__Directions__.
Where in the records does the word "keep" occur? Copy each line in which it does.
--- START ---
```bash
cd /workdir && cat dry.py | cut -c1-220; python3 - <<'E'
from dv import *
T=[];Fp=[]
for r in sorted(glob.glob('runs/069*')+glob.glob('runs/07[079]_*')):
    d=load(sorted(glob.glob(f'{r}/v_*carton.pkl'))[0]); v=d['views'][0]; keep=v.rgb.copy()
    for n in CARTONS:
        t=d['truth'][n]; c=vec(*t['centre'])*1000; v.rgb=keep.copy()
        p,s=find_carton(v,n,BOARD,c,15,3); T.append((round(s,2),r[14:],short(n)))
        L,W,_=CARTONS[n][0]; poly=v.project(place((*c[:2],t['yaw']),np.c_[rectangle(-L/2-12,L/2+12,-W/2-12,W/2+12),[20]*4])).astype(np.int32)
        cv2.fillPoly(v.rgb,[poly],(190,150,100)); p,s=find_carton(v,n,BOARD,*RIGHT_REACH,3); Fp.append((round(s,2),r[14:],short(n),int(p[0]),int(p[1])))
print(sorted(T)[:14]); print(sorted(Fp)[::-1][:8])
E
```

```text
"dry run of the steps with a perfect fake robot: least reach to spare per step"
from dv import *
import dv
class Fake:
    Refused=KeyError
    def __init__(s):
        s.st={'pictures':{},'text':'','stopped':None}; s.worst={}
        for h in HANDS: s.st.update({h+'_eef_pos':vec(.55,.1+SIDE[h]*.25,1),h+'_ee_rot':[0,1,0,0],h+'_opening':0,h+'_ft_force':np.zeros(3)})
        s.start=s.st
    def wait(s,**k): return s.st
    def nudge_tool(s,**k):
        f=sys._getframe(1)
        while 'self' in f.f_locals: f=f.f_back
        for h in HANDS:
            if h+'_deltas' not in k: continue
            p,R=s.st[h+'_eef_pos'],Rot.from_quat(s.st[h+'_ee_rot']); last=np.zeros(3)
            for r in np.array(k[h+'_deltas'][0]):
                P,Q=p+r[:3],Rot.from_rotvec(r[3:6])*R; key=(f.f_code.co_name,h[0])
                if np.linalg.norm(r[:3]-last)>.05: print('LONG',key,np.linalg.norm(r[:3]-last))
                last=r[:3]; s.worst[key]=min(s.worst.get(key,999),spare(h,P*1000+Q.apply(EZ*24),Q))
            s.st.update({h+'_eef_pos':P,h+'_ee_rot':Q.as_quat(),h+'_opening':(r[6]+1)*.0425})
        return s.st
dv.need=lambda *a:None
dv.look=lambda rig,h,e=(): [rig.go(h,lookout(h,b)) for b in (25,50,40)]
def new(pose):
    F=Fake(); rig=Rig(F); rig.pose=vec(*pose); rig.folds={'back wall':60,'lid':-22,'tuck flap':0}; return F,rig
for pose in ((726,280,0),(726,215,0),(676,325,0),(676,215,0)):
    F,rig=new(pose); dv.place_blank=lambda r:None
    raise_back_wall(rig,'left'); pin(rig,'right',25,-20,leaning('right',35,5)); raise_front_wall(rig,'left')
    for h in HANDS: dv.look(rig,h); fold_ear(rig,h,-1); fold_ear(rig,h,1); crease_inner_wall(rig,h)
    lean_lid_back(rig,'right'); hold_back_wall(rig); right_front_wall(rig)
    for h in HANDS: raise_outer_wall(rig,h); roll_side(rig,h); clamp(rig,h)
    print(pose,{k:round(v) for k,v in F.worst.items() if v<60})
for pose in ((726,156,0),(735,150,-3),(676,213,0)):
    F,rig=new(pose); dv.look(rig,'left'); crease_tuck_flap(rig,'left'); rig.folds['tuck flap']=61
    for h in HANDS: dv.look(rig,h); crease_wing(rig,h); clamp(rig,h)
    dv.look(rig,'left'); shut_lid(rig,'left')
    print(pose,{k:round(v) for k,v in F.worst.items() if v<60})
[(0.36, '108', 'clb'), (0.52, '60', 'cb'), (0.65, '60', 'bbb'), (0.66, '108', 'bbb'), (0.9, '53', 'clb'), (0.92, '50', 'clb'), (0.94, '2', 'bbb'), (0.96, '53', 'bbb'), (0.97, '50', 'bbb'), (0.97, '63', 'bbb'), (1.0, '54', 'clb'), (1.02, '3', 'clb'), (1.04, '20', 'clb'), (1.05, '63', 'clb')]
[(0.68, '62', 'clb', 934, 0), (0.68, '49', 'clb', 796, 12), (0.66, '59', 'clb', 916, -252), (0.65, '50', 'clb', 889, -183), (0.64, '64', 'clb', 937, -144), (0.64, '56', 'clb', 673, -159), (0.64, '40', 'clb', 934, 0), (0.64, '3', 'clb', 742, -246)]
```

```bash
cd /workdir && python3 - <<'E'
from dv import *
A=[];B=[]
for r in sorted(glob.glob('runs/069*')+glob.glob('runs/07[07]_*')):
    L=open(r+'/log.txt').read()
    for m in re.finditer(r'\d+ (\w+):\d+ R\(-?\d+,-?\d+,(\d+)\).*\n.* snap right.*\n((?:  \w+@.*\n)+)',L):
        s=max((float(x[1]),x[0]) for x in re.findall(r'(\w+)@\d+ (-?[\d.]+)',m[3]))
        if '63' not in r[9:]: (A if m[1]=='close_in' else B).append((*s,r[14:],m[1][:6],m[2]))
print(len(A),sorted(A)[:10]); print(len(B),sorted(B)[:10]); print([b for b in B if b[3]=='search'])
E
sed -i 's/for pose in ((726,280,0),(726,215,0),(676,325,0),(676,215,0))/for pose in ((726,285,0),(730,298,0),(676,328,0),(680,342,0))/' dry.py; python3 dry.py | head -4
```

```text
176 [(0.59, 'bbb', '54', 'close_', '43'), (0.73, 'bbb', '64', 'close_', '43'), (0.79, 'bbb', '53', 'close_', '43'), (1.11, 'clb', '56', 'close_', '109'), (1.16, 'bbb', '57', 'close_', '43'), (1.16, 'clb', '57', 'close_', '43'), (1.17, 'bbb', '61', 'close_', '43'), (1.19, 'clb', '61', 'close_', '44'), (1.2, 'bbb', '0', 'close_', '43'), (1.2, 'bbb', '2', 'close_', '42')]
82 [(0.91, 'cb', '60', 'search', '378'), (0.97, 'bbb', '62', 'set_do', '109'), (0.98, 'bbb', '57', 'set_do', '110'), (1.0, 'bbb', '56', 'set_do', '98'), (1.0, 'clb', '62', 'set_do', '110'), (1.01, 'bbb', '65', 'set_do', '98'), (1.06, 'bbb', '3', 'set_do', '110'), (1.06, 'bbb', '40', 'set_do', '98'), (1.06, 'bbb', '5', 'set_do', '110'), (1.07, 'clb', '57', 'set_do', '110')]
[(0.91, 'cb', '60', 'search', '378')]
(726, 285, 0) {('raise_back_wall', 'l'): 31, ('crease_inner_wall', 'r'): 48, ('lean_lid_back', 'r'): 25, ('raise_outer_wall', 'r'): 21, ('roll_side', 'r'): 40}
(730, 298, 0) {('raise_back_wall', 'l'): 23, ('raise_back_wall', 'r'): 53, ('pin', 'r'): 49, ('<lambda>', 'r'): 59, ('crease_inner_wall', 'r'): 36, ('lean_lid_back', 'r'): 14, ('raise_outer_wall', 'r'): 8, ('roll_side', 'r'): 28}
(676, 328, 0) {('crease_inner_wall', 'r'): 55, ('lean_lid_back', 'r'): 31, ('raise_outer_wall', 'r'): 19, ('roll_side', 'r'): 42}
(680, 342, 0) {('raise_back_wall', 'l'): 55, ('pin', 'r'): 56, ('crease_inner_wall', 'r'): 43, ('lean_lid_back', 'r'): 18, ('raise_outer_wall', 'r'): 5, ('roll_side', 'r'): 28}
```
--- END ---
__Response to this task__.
    d=load(sorted(glob.glob(f'{r}/v_*carton.pkl'))[0]); v=d['views'][0]; keep=v.rgb.copy()
        t=d['truth'][n]; c=vec(*t['centre'])*1000; v.rgb=keep.copy()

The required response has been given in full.